During development, the brain generates activity spontaneously, without any stimulus from the outside world. This activity trains the brain to be ready for sensory input and is important for the maturation of brain circuits. My research in the Bergles lab has uncovered the involvement of astrocytes, a glial cell type in the brain, which were often thought to be merely supporting cells. Using advanced imaging and molecular techniques, I have found that astrocytes and neurons coordinate spontaneous activity during early development of the auditory system, and that this activity likely mediates the maturation of both cell types. These results position astrocytes as potential therapeutic targets for disorders that involve the maturation of brain circuits, such as autism spectrum disorders and schizophrenia.

DNA fluorescence in situ hybridization [DNA FISH] allows for visualization of specific DNA sequences inside the cells, so it is a powerful tool for studying chromatin conformations and protein-genomic DNA interactions. Conventional DNA FISH requires global genome denaturation by high temperature, which is very harsh and may disrupt some heat-labile structures. To overcome this limitation, I developed a physiological-temperature DNA FISH method called genome oligopaint via local denaturation FISH [GOLD FISH]. GOLD FISH uses an enzymatic approach to locally denature genomic DNA, avoiding the harsh treatment in conventional DNA FISH. GOLD FISH can efficiently label both repetitive and nonrepetitive DNA sequences in cultured cells and tissue sections, allowing for studying chromatin conformational changes and cancer-relative copy number variations. In addition, GOLD FISH has single-nucleotide sensitivity, which can detect pathological point mutations and base-editing events in pathological samples. Taken together, the method I developed in the Dr. Taekjip Ha’s lab can facilitate both basic research and clinical diagnosis.

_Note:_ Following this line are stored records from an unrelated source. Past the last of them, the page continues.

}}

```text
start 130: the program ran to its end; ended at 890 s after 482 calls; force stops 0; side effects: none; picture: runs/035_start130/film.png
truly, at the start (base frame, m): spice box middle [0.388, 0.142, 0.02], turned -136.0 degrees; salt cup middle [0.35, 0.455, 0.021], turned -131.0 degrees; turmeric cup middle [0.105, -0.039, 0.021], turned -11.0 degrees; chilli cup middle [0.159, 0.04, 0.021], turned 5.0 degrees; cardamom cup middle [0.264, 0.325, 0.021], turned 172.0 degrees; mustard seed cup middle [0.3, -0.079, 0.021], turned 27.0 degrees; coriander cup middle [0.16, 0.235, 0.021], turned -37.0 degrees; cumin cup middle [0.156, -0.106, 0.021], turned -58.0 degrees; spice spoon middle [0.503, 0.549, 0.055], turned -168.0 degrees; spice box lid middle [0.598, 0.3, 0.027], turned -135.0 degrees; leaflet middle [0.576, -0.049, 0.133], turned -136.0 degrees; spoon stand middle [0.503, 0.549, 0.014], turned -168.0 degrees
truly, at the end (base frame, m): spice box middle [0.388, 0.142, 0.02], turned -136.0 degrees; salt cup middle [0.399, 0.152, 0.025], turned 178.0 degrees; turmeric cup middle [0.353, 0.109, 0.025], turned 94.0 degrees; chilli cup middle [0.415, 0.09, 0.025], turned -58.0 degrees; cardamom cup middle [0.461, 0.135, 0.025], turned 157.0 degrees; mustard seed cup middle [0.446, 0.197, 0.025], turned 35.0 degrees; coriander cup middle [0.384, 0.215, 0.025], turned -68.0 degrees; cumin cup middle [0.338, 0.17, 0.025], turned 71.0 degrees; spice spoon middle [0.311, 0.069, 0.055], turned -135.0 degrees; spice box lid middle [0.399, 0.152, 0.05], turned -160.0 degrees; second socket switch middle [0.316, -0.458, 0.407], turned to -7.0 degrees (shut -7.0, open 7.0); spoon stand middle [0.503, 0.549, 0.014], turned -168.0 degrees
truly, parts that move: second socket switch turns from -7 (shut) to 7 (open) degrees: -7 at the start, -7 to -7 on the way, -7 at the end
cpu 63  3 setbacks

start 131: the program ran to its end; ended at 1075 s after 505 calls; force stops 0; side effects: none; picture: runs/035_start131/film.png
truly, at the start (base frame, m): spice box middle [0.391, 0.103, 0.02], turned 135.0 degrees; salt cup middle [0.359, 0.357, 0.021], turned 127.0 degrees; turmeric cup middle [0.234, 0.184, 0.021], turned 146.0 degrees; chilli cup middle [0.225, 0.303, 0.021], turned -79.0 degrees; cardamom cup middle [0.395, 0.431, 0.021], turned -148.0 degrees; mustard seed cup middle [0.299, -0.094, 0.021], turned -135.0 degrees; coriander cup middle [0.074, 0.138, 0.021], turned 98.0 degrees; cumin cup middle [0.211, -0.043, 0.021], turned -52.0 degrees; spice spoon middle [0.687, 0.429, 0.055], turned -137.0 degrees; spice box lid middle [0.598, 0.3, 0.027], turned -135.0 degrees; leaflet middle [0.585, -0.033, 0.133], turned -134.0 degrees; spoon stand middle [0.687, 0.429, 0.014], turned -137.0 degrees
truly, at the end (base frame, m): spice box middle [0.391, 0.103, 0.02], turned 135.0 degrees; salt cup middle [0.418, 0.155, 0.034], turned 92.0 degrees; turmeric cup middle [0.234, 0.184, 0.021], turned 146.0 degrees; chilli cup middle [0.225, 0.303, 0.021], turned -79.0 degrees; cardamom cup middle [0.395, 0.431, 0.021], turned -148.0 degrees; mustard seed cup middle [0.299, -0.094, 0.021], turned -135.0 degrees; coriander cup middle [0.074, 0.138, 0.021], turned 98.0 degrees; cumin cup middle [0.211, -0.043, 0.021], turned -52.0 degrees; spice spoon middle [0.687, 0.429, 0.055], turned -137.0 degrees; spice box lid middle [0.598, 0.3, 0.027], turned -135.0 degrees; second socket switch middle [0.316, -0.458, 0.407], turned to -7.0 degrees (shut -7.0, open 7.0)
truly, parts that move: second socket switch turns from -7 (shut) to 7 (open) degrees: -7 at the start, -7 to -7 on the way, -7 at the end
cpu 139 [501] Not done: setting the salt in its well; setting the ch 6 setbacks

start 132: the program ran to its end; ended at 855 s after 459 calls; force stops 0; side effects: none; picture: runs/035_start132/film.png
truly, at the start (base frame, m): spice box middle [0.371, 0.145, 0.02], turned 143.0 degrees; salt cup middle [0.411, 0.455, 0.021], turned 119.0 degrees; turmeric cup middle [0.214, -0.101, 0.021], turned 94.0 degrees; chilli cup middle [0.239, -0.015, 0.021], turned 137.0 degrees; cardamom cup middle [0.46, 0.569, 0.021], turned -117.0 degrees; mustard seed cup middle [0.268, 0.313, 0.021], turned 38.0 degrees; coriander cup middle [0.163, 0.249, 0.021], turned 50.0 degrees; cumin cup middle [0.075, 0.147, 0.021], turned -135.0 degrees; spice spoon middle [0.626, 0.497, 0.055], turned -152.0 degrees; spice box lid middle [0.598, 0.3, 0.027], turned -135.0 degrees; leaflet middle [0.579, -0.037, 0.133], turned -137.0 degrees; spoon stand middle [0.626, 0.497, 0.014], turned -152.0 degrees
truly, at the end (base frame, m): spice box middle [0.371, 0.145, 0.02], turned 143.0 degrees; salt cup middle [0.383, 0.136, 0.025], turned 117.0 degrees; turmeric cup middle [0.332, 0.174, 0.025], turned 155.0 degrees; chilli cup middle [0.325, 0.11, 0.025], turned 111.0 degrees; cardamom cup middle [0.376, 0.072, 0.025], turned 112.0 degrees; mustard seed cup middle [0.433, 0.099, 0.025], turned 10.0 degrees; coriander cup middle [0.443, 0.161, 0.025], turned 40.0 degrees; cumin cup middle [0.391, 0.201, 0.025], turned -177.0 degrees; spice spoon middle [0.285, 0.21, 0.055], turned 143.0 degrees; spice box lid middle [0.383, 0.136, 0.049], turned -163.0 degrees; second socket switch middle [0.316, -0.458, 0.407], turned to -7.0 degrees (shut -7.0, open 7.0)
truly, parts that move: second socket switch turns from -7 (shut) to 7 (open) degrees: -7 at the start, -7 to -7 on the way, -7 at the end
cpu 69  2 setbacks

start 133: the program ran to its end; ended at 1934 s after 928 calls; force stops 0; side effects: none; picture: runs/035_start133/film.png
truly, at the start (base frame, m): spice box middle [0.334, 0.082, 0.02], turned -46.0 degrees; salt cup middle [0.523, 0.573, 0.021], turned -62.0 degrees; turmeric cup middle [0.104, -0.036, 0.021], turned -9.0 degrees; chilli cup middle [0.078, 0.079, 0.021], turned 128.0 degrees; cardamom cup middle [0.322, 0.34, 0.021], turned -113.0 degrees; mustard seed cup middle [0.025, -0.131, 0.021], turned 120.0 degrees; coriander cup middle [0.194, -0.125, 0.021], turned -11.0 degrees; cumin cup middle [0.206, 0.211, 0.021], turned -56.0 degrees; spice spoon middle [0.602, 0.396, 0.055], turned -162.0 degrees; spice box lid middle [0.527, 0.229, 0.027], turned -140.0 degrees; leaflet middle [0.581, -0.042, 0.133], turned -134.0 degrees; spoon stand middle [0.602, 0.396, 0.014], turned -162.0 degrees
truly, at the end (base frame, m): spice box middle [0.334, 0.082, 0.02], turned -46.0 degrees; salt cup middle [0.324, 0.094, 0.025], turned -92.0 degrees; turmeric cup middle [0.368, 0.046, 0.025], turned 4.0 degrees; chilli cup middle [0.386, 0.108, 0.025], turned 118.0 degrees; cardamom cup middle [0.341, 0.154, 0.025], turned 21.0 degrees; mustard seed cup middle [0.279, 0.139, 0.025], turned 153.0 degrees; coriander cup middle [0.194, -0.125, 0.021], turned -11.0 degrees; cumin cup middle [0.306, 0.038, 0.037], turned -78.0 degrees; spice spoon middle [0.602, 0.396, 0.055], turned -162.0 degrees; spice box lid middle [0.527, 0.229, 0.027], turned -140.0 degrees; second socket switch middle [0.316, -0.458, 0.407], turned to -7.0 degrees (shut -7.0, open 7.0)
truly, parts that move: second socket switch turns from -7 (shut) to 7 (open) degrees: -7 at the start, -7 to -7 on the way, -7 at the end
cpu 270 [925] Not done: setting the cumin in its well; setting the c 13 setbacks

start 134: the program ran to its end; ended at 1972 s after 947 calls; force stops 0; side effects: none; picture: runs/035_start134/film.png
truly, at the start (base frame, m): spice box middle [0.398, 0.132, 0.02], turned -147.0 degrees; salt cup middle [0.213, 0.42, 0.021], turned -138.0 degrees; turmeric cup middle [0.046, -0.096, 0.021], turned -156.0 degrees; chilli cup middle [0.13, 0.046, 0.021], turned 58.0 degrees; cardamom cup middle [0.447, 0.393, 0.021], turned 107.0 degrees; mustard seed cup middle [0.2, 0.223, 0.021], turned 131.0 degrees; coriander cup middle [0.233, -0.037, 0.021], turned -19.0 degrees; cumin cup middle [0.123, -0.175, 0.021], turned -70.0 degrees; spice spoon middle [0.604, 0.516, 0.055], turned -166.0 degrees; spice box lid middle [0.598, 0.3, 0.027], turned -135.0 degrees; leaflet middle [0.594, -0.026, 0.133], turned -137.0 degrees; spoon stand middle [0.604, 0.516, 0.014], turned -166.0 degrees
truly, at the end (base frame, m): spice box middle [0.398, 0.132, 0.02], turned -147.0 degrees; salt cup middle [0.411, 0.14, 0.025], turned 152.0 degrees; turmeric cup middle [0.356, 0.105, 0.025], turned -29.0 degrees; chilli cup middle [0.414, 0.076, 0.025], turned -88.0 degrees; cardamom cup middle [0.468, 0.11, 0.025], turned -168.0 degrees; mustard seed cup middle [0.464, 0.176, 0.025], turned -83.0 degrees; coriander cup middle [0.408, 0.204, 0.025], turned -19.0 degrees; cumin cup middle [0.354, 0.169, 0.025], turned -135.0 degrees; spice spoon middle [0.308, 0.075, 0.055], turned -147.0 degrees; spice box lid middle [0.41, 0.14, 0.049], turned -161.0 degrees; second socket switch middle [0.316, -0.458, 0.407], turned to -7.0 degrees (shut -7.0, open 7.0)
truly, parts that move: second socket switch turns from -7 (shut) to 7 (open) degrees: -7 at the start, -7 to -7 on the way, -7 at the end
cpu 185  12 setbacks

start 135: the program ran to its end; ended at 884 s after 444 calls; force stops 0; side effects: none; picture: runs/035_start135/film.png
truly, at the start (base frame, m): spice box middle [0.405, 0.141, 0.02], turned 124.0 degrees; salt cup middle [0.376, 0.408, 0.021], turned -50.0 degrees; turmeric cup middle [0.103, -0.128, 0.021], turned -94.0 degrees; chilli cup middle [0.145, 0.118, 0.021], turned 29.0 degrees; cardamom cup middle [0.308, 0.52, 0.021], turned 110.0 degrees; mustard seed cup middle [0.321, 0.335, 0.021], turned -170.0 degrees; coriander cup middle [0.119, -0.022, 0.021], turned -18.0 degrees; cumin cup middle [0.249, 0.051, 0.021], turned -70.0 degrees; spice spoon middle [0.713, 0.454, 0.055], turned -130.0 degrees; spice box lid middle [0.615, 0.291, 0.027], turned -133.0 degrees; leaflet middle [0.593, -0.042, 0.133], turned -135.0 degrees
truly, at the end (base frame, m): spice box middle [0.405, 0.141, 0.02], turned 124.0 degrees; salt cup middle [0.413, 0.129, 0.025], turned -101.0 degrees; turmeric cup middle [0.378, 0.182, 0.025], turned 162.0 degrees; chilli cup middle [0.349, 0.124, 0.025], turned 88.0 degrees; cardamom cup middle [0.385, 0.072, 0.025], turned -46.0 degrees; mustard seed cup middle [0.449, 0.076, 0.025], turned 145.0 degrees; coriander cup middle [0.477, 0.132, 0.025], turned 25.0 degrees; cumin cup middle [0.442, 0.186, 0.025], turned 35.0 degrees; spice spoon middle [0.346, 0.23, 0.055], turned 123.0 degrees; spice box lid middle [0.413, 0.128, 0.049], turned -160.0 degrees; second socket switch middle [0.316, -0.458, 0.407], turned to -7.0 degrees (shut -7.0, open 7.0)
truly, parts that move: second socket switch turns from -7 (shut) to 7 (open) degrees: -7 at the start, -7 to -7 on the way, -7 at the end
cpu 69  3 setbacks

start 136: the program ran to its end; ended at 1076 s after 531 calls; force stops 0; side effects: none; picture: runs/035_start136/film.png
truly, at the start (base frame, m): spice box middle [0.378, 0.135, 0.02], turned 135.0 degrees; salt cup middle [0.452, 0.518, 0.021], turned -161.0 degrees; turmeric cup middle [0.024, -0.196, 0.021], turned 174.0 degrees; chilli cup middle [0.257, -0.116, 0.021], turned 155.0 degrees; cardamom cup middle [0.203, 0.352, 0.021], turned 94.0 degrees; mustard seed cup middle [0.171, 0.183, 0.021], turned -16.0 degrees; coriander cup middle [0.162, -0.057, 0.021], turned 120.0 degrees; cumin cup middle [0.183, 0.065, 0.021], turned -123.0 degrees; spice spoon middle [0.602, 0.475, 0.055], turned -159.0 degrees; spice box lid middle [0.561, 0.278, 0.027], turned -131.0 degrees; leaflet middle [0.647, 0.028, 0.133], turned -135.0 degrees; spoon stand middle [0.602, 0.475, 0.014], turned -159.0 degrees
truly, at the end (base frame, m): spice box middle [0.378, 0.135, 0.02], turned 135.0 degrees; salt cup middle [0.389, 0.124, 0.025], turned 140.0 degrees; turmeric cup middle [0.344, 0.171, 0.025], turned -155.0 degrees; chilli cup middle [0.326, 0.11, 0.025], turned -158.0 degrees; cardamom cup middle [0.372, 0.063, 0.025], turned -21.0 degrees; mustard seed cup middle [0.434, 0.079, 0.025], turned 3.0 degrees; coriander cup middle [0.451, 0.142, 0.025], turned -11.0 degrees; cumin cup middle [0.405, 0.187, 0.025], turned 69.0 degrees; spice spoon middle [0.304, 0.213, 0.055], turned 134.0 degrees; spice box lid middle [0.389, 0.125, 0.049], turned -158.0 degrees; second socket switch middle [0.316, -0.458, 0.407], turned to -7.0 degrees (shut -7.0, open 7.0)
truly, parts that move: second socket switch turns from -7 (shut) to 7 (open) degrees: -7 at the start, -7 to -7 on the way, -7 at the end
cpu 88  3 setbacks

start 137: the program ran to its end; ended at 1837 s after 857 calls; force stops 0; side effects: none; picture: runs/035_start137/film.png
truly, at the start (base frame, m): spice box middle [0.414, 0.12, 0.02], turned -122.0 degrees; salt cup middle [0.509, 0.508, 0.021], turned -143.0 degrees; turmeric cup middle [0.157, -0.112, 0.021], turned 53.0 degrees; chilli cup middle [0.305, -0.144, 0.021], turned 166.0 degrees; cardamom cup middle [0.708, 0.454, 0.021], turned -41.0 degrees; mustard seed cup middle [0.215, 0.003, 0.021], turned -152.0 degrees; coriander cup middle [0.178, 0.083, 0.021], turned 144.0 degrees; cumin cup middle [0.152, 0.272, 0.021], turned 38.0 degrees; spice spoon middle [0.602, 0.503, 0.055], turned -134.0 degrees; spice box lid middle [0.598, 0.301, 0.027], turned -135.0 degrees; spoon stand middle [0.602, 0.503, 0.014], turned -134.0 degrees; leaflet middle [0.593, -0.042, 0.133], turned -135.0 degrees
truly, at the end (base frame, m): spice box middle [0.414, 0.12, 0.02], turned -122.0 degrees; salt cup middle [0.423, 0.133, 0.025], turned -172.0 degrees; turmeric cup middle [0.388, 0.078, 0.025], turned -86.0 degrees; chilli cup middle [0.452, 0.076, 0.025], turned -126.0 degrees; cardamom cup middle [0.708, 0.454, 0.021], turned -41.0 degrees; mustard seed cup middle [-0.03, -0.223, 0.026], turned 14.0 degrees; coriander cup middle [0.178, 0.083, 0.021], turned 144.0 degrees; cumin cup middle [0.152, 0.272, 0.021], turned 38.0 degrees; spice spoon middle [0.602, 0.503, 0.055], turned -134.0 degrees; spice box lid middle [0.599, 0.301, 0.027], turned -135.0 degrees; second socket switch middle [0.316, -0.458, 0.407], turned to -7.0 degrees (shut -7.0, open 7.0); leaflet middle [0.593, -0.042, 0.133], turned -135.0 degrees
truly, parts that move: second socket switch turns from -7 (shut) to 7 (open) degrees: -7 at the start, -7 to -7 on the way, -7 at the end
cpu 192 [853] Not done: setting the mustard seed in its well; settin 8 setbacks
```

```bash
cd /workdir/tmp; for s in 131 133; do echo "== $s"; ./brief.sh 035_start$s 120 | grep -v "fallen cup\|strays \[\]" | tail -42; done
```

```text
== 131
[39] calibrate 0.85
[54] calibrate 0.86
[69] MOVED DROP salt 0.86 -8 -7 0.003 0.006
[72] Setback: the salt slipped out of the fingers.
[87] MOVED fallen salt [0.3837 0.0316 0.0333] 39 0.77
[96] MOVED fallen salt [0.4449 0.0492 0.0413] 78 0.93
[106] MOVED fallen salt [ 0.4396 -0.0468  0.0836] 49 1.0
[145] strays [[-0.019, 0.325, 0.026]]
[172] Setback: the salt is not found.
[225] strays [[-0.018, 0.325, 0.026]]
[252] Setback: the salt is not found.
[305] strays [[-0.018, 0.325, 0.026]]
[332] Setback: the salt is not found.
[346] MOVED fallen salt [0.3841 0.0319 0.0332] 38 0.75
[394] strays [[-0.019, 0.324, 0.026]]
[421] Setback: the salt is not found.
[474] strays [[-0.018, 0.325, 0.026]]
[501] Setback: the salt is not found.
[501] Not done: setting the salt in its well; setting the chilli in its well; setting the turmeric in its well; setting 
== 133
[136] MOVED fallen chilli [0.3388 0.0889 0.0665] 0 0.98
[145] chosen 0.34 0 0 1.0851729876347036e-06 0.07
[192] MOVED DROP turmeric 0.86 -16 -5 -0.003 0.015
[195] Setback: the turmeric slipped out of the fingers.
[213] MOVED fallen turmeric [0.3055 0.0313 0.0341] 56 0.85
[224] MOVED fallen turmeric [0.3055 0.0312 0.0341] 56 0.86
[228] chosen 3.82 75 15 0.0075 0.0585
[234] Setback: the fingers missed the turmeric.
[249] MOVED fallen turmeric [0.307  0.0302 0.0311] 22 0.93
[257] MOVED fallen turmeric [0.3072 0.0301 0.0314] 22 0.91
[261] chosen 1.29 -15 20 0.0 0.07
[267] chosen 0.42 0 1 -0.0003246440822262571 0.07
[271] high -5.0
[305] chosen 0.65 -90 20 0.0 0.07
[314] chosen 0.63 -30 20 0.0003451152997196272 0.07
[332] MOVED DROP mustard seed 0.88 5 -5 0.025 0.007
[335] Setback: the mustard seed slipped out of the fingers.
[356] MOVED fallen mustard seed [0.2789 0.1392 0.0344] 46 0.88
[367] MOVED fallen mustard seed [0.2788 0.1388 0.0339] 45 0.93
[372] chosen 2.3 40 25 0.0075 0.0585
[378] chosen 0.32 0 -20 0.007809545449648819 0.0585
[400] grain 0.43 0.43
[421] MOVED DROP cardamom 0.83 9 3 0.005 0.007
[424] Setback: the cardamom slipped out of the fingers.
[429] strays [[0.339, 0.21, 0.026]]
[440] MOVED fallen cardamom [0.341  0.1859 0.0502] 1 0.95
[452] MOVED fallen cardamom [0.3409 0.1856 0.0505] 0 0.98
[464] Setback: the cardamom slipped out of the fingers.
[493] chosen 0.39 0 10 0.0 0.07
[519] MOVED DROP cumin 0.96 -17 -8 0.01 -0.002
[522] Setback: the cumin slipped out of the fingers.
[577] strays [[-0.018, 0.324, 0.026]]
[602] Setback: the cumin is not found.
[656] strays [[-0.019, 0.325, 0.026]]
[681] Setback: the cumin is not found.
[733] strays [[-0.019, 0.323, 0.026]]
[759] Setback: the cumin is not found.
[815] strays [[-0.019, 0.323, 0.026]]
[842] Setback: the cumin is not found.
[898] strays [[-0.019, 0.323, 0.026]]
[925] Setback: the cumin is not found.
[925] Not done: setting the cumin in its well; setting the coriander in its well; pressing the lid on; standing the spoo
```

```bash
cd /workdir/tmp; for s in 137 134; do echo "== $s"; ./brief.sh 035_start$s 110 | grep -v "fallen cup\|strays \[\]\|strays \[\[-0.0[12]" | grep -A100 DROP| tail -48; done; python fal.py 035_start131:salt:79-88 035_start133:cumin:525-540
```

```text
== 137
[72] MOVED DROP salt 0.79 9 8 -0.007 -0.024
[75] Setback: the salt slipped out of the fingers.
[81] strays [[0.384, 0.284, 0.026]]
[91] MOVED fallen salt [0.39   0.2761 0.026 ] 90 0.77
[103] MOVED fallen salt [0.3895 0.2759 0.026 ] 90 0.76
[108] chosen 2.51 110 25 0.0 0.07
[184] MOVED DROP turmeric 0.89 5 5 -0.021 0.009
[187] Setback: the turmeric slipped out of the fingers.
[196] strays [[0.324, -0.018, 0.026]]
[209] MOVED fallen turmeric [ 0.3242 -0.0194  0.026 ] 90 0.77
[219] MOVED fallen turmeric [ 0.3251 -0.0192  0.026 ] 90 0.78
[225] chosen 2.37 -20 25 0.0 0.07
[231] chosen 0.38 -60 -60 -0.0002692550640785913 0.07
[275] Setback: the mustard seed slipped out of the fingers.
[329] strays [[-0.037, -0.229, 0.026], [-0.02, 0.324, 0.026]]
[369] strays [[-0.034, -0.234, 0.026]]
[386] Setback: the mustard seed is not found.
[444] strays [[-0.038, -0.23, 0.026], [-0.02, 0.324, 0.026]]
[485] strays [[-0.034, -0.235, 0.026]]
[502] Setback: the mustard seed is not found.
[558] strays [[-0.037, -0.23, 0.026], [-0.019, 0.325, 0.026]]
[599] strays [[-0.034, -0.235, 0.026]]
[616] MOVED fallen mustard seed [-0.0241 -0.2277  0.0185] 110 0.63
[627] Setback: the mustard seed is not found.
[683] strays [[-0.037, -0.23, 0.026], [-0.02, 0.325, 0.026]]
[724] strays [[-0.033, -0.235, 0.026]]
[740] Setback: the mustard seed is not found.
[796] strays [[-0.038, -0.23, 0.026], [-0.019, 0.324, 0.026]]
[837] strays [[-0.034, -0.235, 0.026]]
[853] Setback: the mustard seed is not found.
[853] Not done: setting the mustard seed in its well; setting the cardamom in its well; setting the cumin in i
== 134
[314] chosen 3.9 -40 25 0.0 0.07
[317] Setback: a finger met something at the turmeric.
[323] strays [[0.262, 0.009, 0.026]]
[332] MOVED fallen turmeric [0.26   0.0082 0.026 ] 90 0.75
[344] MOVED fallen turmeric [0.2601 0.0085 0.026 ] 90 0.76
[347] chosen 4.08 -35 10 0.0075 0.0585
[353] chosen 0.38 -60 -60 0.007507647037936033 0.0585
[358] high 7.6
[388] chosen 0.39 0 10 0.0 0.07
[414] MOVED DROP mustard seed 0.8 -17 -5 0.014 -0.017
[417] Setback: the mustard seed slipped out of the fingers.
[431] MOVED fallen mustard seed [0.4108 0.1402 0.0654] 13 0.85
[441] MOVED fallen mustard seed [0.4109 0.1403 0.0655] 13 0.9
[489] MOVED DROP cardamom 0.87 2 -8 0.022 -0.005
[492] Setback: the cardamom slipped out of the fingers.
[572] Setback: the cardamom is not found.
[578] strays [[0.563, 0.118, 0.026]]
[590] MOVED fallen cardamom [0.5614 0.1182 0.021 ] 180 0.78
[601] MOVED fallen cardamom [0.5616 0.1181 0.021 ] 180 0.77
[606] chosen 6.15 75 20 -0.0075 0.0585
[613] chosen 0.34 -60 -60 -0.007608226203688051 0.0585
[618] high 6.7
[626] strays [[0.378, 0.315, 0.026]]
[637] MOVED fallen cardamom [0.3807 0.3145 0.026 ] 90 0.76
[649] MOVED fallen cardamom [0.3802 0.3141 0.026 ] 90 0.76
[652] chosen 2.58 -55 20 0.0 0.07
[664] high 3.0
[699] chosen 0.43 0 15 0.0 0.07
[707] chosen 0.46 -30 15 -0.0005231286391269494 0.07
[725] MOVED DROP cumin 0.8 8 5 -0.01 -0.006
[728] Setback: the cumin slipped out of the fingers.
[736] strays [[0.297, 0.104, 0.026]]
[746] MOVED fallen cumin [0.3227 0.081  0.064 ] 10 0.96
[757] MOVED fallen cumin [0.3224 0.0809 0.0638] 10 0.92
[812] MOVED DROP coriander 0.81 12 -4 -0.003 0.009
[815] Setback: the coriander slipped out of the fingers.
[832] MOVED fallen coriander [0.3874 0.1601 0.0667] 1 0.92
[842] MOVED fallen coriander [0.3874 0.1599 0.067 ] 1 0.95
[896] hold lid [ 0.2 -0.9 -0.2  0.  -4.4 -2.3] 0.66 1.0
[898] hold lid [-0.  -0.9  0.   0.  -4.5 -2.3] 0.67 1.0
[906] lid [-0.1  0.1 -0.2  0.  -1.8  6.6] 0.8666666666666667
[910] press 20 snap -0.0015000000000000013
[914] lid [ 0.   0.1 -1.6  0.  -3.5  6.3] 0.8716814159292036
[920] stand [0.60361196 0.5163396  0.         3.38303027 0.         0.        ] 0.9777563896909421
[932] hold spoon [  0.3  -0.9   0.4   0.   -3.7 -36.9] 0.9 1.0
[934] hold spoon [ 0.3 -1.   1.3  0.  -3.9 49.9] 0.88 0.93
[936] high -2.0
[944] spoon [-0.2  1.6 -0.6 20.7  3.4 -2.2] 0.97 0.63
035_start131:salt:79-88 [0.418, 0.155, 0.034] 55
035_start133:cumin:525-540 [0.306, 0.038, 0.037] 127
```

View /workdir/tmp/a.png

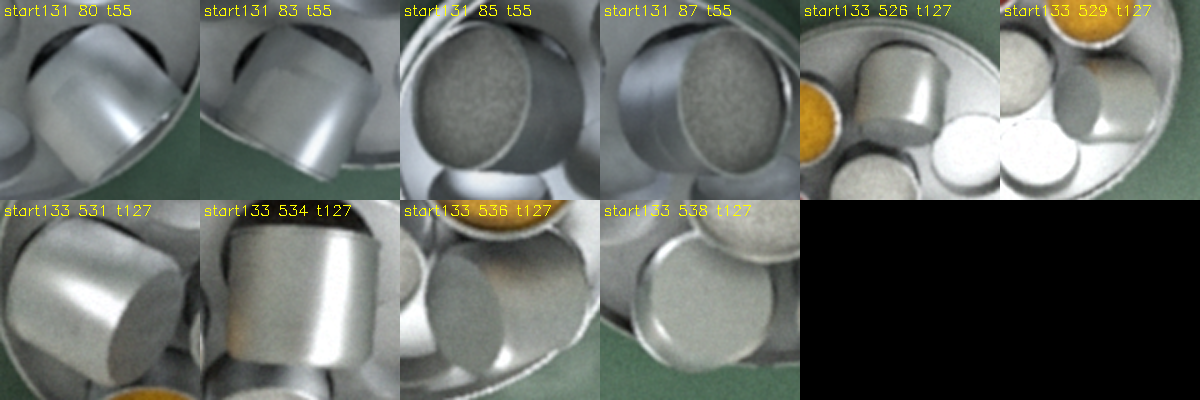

Uniquely among mammalian organs, skin is capable of dramatic size change in adults, making it ideal for studying size control mechanisms and regenerative medicine. The remarkable capacity of adult skin to grow under constant stretch is utilized clinically for reconstructive purposes in a process named tissue expansion, yet the mechanisms are unclear. In an established tissue expansion model in mice, we found that stretch preferentially activates Lgr6+ skin stem cells for skin growth through YAP. By using microarray and single-cell RNA sequencing, we uncovered additional changes in mechanosensitive and metabolic pathways underlying growth control in the skin. This collaborative study between the laboratories of Luis Garza and Sashank Reddy sought to understand the cellular and molecular mechanisms underlying stretch-induced skin regeneration. Our discoveries provide insight into designing future therapies to enhance skin growth for conditions of excess or inadequate skin. Furthermore, the findings here establish a platform for understanding the size dynamics of organs in adult mammals.